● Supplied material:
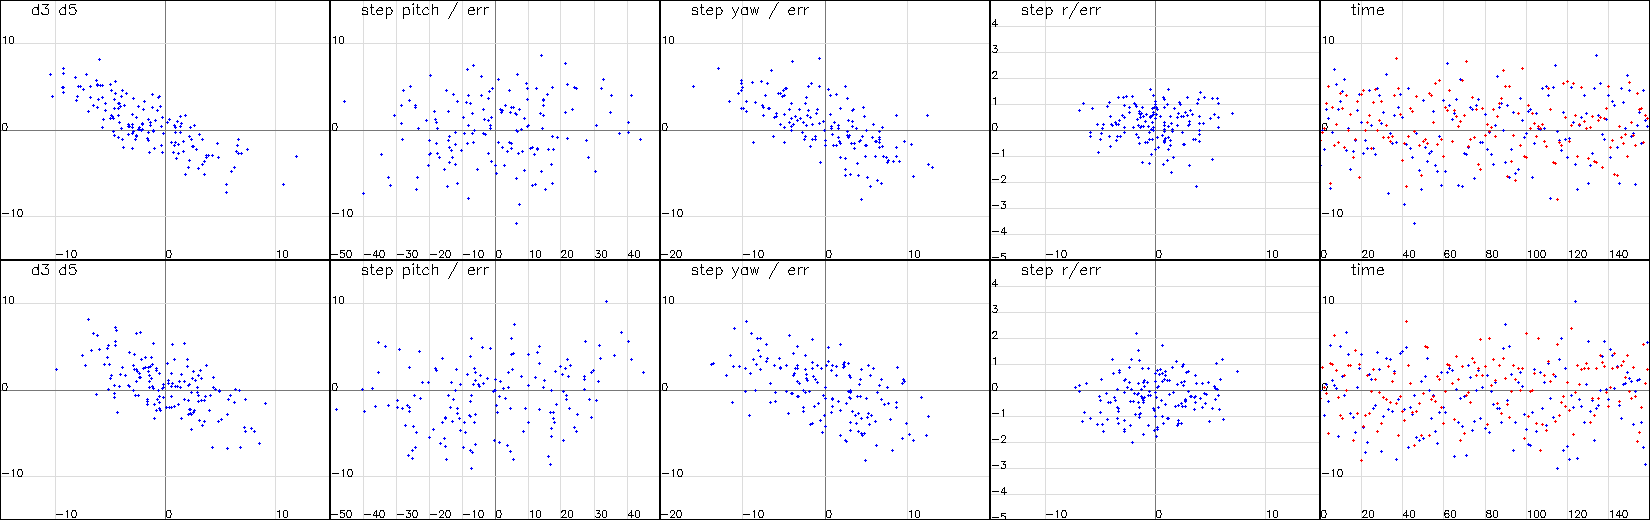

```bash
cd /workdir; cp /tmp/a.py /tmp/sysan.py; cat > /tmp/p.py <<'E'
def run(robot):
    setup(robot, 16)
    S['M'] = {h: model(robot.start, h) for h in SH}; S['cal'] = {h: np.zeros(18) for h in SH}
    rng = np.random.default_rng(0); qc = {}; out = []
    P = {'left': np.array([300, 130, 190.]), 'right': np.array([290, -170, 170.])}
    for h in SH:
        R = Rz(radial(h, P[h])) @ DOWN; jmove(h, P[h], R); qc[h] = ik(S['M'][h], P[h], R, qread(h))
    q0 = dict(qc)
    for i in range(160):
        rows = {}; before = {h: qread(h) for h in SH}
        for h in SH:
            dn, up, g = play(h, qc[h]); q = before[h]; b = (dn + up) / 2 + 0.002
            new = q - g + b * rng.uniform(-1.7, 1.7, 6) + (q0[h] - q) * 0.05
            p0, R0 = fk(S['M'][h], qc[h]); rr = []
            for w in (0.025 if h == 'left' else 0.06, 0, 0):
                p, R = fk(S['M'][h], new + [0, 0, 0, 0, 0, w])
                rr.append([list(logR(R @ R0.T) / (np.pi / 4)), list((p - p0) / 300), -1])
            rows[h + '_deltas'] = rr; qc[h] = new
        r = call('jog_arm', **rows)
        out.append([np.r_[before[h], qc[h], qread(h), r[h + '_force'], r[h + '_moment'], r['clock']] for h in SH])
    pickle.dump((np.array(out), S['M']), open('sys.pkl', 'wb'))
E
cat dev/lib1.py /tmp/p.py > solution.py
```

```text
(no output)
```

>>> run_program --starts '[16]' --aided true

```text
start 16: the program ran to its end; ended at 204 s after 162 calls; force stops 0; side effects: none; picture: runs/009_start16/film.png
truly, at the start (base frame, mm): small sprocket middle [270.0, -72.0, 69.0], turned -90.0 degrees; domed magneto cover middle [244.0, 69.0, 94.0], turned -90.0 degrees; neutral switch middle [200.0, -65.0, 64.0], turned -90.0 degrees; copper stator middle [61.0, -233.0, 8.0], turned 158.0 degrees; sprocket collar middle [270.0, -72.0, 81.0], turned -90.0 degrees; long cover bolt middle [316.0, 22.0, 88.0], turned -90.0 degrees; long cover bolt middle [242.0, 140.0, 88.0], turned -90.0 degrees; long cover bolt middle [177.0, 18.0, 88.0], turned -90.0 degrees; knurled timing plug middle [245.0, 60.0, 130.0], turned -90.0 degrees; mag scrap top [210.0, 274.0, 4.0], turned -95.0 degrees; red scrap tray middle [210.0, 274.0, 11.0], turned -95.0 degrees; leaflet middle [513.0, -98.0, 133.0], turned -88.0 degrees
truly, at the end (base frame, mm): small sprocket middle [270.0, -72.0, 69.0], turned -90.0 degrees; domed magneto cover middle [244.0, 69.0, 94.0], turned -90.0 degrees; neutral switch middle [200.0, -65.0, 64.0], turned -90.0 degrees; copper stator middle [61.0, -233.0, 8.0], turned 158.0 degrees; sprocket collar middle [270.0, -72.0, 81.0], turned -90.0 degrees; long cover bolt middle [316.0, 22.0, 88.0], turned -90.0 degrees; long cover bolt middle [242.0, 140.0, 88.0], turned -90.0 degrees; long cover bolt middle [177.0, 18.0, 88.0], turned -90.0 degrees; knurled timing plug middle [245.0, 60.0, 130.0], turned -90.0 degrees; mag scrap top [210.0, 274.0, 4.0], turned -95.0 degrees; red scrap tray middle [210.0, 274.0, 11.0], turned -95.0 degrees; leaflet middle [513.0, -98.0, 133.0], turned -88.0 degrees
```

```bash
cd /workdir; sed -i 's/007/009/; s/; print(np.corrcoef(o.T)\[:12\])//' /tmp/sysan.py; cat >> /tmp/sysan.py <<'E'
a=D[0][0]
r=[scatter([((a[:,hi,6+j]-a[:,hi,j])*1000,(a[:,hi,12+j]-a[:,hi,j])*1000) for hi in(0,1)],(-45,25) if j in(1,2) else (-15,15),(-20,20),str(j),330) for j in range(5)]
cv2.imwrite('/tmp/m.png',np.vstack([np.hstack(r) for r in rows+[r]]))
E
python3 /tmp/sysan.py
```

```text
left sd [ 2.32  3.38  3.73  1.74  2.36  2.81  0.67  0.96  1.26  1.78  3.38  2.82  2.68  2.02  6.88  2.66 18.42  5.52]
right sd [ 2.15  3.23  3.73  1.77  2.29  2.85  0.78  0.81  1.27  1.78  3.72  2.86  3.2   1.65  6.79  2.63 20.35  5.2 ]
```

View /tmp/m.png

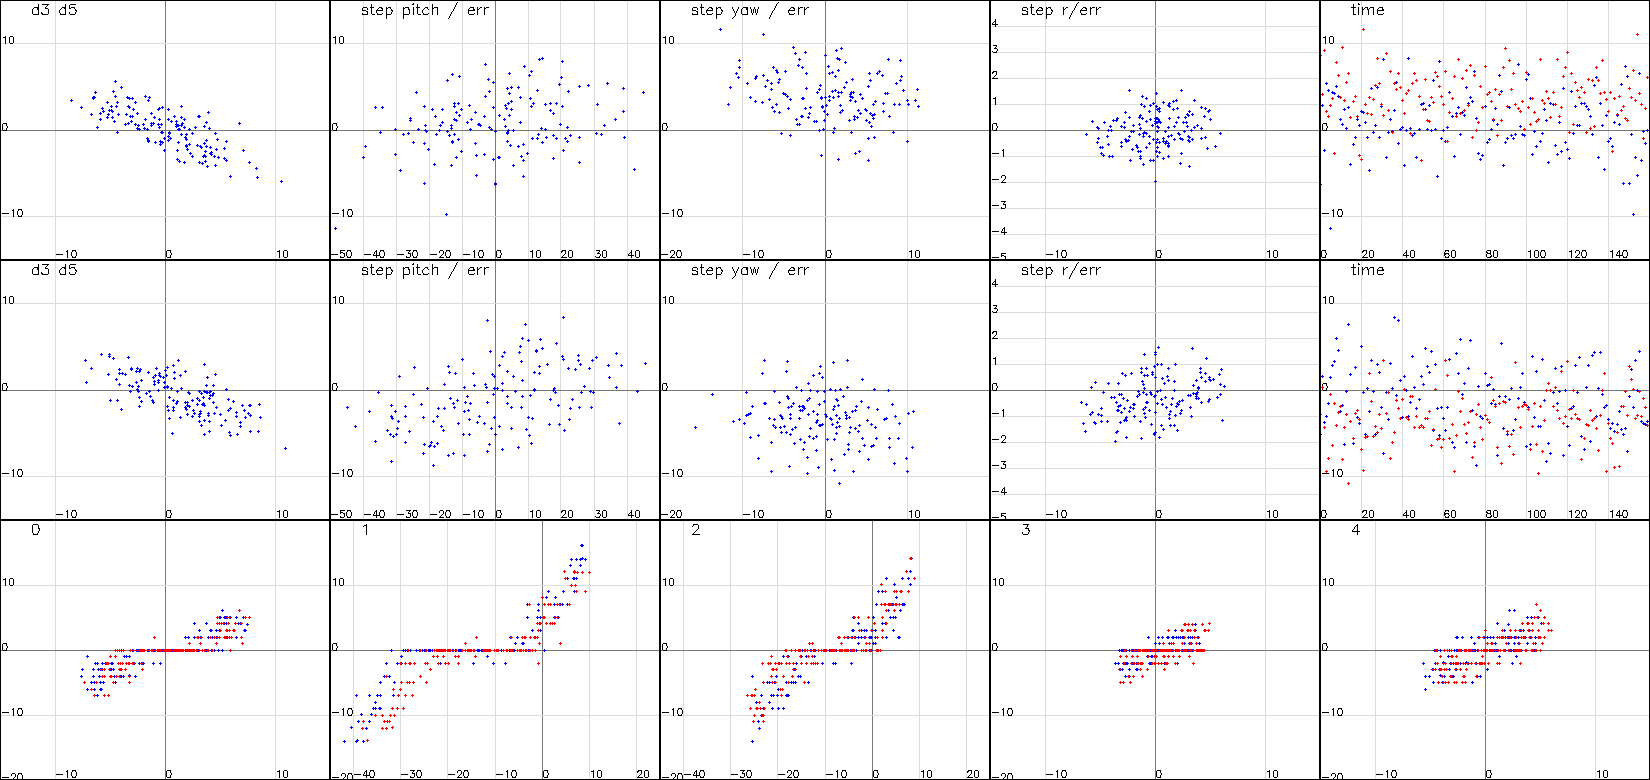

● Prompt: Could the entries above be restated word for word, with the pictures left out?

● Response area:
```bash
cd /workdir; cp /tmp/a.py /tmp/sysan.py; cat > /tmp/p.py <<'E'
def run(robot):
    setup(robot, 16)
    S['M'] = {h: model(robot.start, h) for h in SH}; S['cal'] = {h: np.zeros(18) for h in SH}
    rng = np.random.default_rng(0); qc = {}; out = []
    P = {'left': np.array([300, 130, 190.]), 'right': np.array([290, -170, 170.])}
    for h in SH:
        R = Rz(radial(h, P[h])) @ DOWN; jmove(h, P[h], R); qc[h] = ik(S['M'][h], P[h], R, qread(h))
    q0 = dict(qc)
    for i in range(160):
        rows = {}; before = {h: qread(h) for h in SH}
        for h in SH:
            dn, up, g = play(h, qc[h]); q = before[h]; b = (dn + up) / 2 + 0.002
            new = q - g + b * rng.uniform(-1.7, 1.7, 6) + (q0[h] - q) * 0.05
            p0, R0 = fk(S['M'][h], qc[h]); rr = []
            for w in (0.025 if h == 'left' else 0.06, 0, 0):
                p, R = fk(S['M'][h], new + [0, 0, 0, 0, 0, w])
                rr.append([list(logR(R @ R0.T) / (np.pi / 4)), list((p - p0) / 300), -1])
            rows[h + '_deltas'] = rr; qc[h] = new
        r = call('jog_arm', **rows)
        out.append([np.r_[before[h], qc[h], qread(h), r[h + '_force'], r[h + '_moment'], r['clock']] for h in SH])
    pickle.dump((np.array(out), S['M']), open('sys.pkl', 'wb'))
E
cat dev/lib1.py /tmp/p.py > solution.py
```

```text
(no output)
```

>>> run_program --starts '[16]' --aided true

```text
start 16: the program ran to its end; ended at 204 s after 162 calls; force stops 0; side effects: none; picture: runs/009_start16/film.png
truly, at the start (base frame, mm): small sprocket middle [270.0, -72.0, 69.0], turned -90.0 degrees; domed magneto cover middle [244.0, 69.0, 94.0], turned -90.0 degrees; neutral switch middle [200.0, -65.0, 64.0], turned -90.0 degrees; copper stator middle [61.0, -233.0, 8.0], turned 158.0 degrees; sprocket collar middle [270.0, -72.0, 81.0], turned -90.0 degrees; long cover bolt middle [316.0, 22.0, 88.0], turned -90.0 degrees; long cover bolt middle [242.0, 140.0, 88.0], turned -90.0 degrees; long cover bolt middle [177.0, 18.0, 88.0], turned -90.0 degrees; knurled timing plug middle [245.0, 60.0, 130.0], turned -90.0 degrees; mag scrap top [210.0, 274.0, 4.0], turned -95.0 degrees; red scrap tray middle [210.0, 274.0, 11.0], turned -95.0 degrees; leaflet middle [513.0, -98.0, 133.0], turned -88.0 degrees
truly, at the end (base frame, mm): small sprocket middle [270.0, -72.0, 69.0], turned -90.0 degrees; domed magneto cover middle [244.0, 69.0, 94.0], turned -90.0 degrees; neutral switch middle [200.0, -65.0, 64.0], turned -90.0 degrees; copper stator middle [61.0, -233.0, 8.0], turned 158.0 degrees; sprocket collar middle [270.0, -72.0, 81.0], turned -90.0 degrees; long cover bolt middle [316.0, 22.0, 88.0], turned -90.0 degrees; long cover bolt middle [242.0, 140.0, 88.0], turned -90.0 degrees; long cover bolt middle [177.0, 18.0, 88.0], turned -90.0 degrees; knurled timing plug middle [245.0, 60.0, 130.0], turned -90.0 degrees; mag scrap top [210.0, 274.0, 4.0], turned -95.0 degrees; red scrap tray middle [210.0, 274.0, 11.0], turned -95.0 degrees; leaflet middle [513.0, -98.0, 133.0], turned -88.0 degrees
```

```bash
cd /workdir; sed -i 's/007/009/; s/; print(np.corrcoef(o.T)\[:12\])//' /tmp/sysan.py; cat >> /tmp/sysan.py <<'E'
a=D[0][0]
r=[scatter([((a[:,hi,6+j]-a[:,hi,j])*1000,(a[:,hi,12+j]-a[:,hi,j])*1000) for hi in(0,1)],(-45,25) if j in(1,2) else (-15,15),(-20,20),str(j),330) for j in range(5)]
cv2.imwrite('/tmp/m.png',np.vstack([np.hstack(r) for r in rows+[r]]))
E
python3 /tmp/sysan.py
```

```text
left sd [ 2.32  3.38  3.73  1.74  2.36  2.81  0.67  0.96  1.26  1.78  3.38  2.82  2.68  2.02  6.88  2.66 18.42  5.52]
right sd [ 2.15  3.23  3.73  1.77  2.29  2.85  0.78  0.81  1.27  1.78  3.72  2.86  3.2   1.65  6.79  2.63 20.35  5.2 ]
```

View /tmp/m.png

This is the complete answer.